PM has alienated key allies, made 'authoritarian tendencies clear'
Japan's main opposition leader chided Prime Minister Shinzo Abe on Tuesday for conservative statements on wartime history and voiced fears he could be a "destabilizing" factor in East Asia.
On a visit to Washington, Banri Kaieda, president of the opposition Democratic Party of Japan, said on Tuesday that he remained fully committed to the country's past expressions of regret for its wartime behavior.
Kaieda said that Abe government's remarks and actions had alienated Japan's neighbors as well as its US and European allies by "fueling suspicions that Prime Minister Abe may be a historical revisionist".

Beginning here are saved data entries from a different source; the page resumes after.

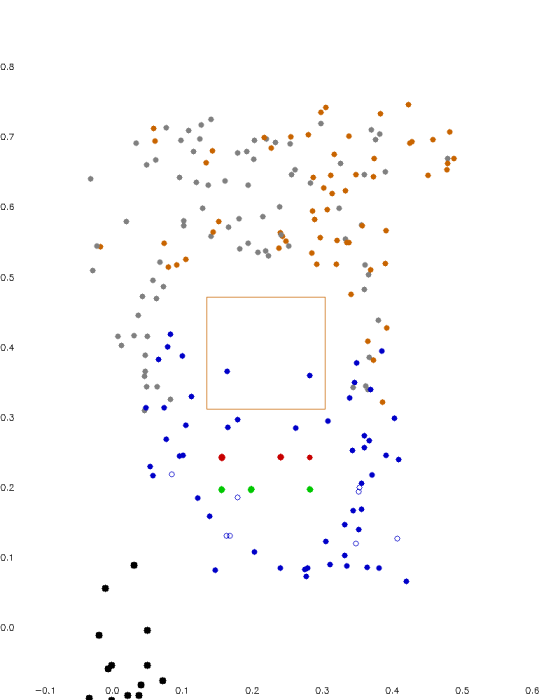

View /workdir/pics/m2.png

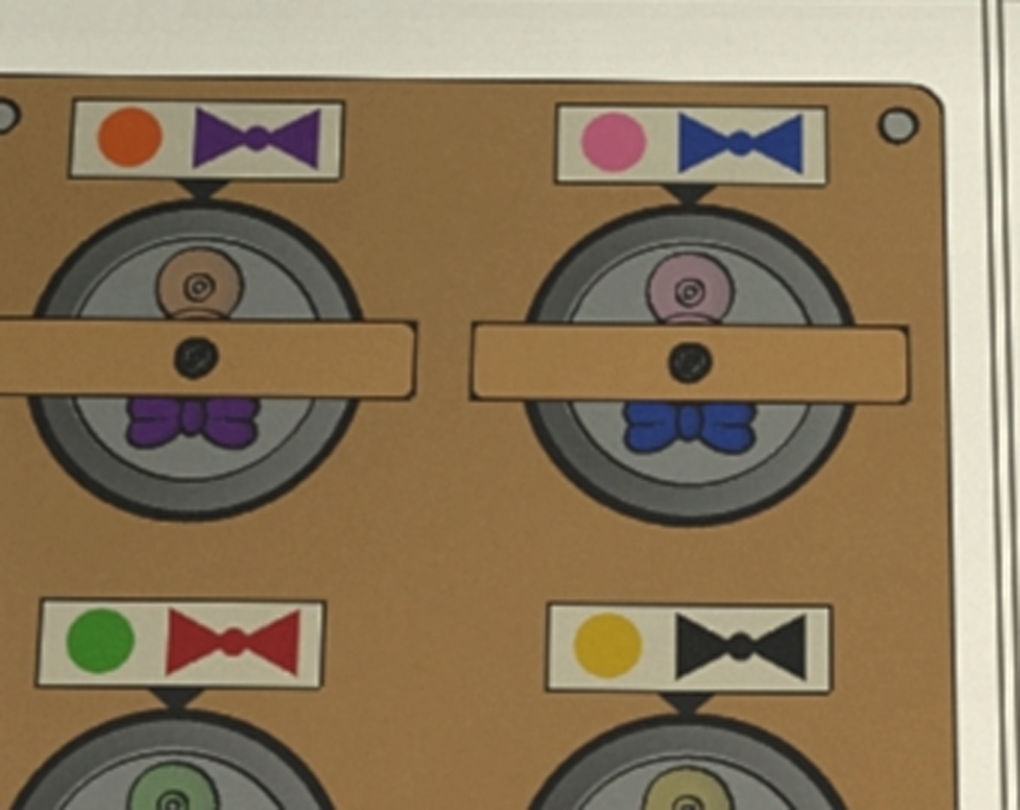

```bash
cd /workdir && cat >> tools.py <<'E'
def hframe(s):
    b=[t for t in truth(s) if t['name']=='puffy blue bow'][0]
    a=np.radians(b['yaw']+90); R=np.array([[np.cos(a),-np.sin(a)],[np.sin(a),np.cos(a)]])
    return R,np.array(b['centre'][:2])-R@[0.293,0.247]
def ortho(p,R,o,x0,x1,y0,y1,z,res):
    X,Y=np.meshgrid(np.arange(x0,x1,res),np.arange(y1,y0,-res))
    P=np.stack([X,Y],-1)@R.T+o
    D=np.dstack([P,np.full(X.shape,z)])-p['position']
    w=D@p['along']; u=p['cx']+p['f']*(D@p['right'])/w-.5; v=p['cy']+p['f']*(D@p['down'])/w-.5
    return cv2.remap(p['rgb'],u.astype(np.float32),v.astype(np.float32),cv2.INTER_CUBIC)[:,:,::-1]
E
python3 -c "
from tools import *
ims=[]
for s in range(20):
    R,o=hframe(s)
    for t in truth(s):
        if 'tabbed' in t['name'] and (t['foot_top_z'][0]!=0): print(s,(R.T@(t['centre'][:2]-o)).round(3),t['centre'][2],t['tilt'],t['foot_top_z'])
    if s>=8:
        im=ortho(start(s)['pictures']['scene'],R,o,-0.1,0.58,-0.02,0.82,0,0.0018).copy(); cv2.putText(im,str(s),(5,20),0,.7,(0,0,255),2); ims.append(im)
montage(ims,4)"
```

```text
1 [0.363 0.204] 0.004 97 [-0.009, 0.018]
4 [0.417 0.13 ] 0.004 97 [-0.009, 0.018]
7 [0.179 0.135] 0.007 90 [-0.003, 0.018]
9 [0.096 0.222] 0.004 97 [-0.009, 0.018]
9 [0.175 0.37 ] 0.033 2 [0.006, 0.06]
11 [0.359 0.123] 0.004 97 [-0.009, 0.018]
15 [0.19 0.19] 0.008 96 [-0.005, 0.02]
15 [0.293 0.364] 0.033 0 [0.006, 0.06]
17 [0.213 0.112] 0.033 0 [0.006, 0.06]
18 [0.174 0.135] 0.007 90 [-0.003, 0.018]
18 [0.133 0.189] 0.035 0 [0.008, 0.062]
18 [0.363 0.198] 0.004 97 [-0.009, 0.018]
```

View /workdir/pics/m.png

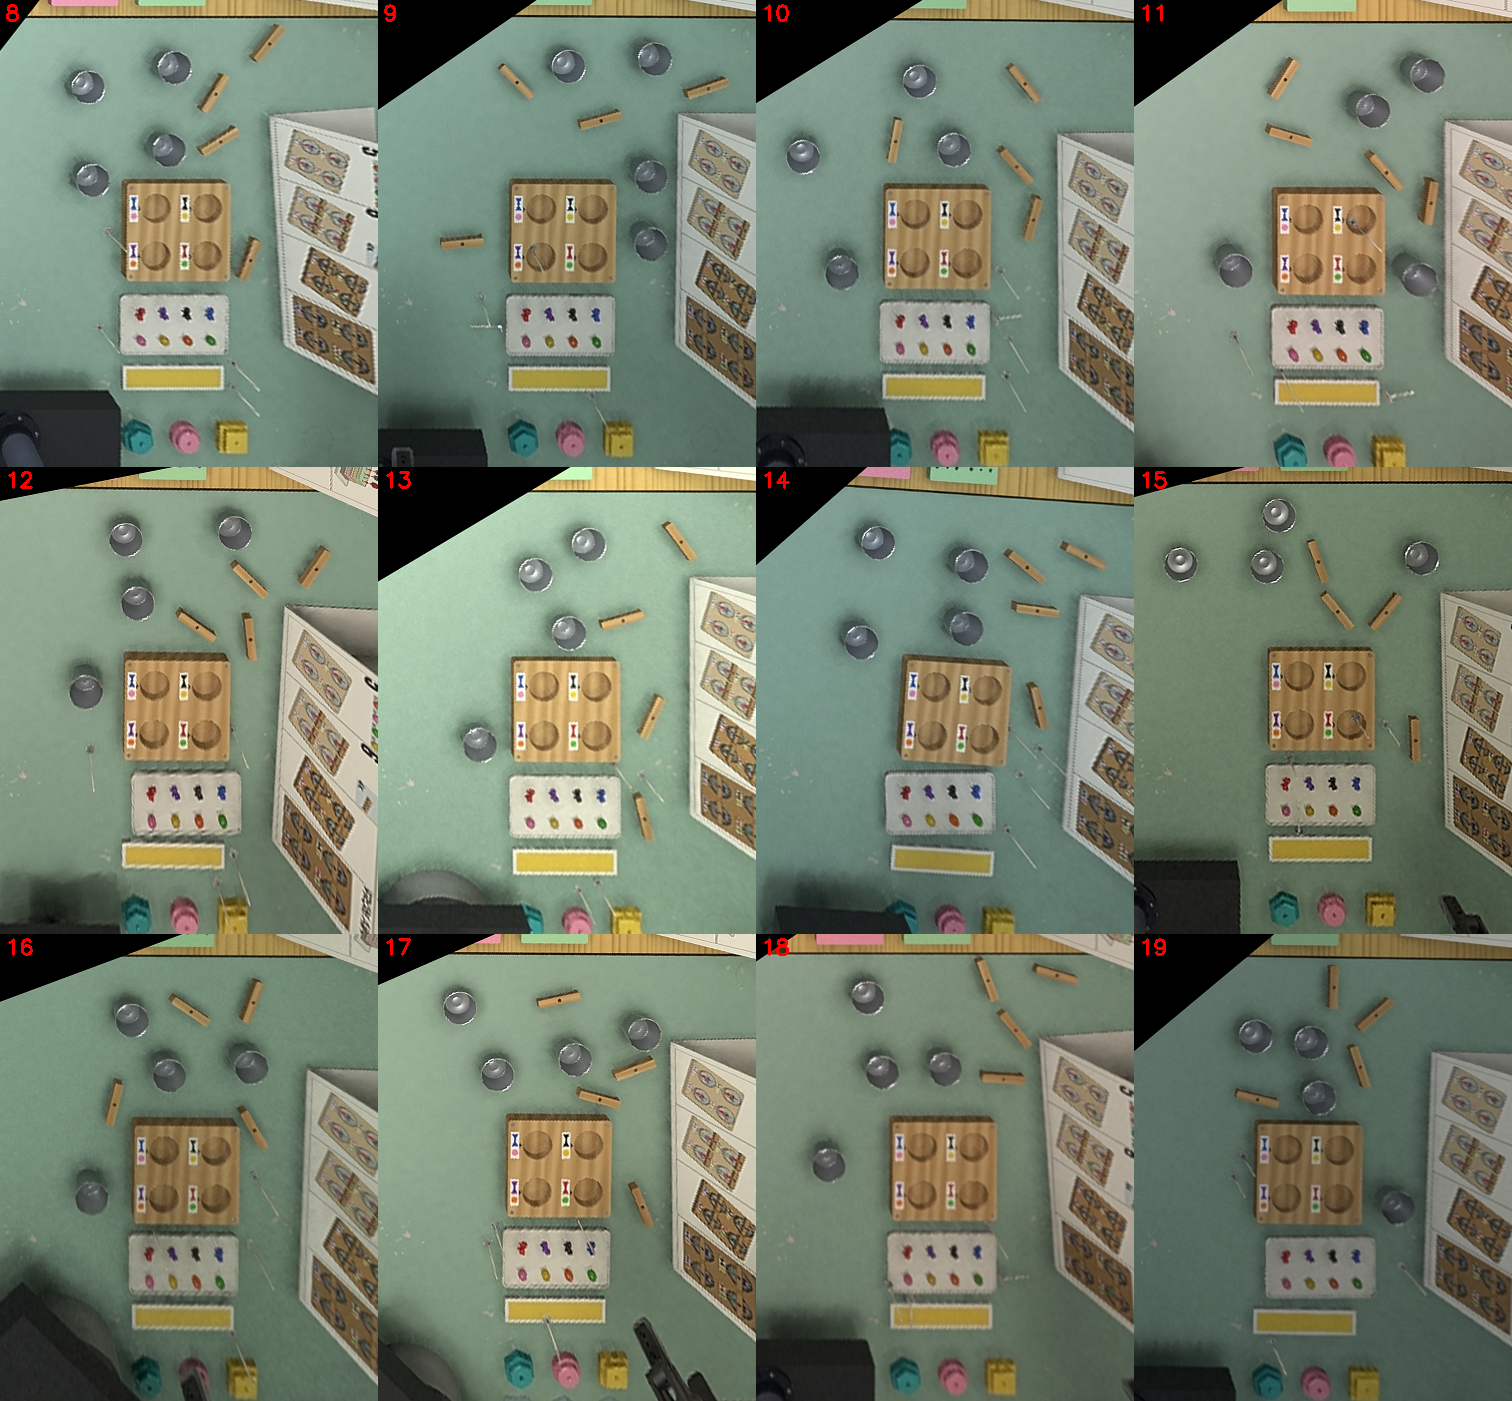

"I clearly reject historical revisionism and will oppose it," Kaieda said at the Brookings Institution think tank, vowing that his party "will safeguard the mature democracy fostered by post-war Japanese society".
"Domestically, the Abe administration has now made its authoritarian tendencies clear, and internationally, the Abe administration could move beyond the realm of healthy nationalism and become a destabilizing factor in East Asia," Kaieda said.
In December, Abe visited the Yasukuni Shrine, which honors 2.5 million Japanese war dead, including 14 convicted war criminals from World War II. The move outraged China and South Korea and led to a rare public rebuke by the United States, Japan's main ally.
Abe - whose grandfather was arrested, but not prosecuted as a war criminal - is known for his conservative views. While in opposition, he questioned whether imperial Japan forced women into sexual slavery, although he has since indicated he will not revoke a landmark 1993 apology to the "comfort women".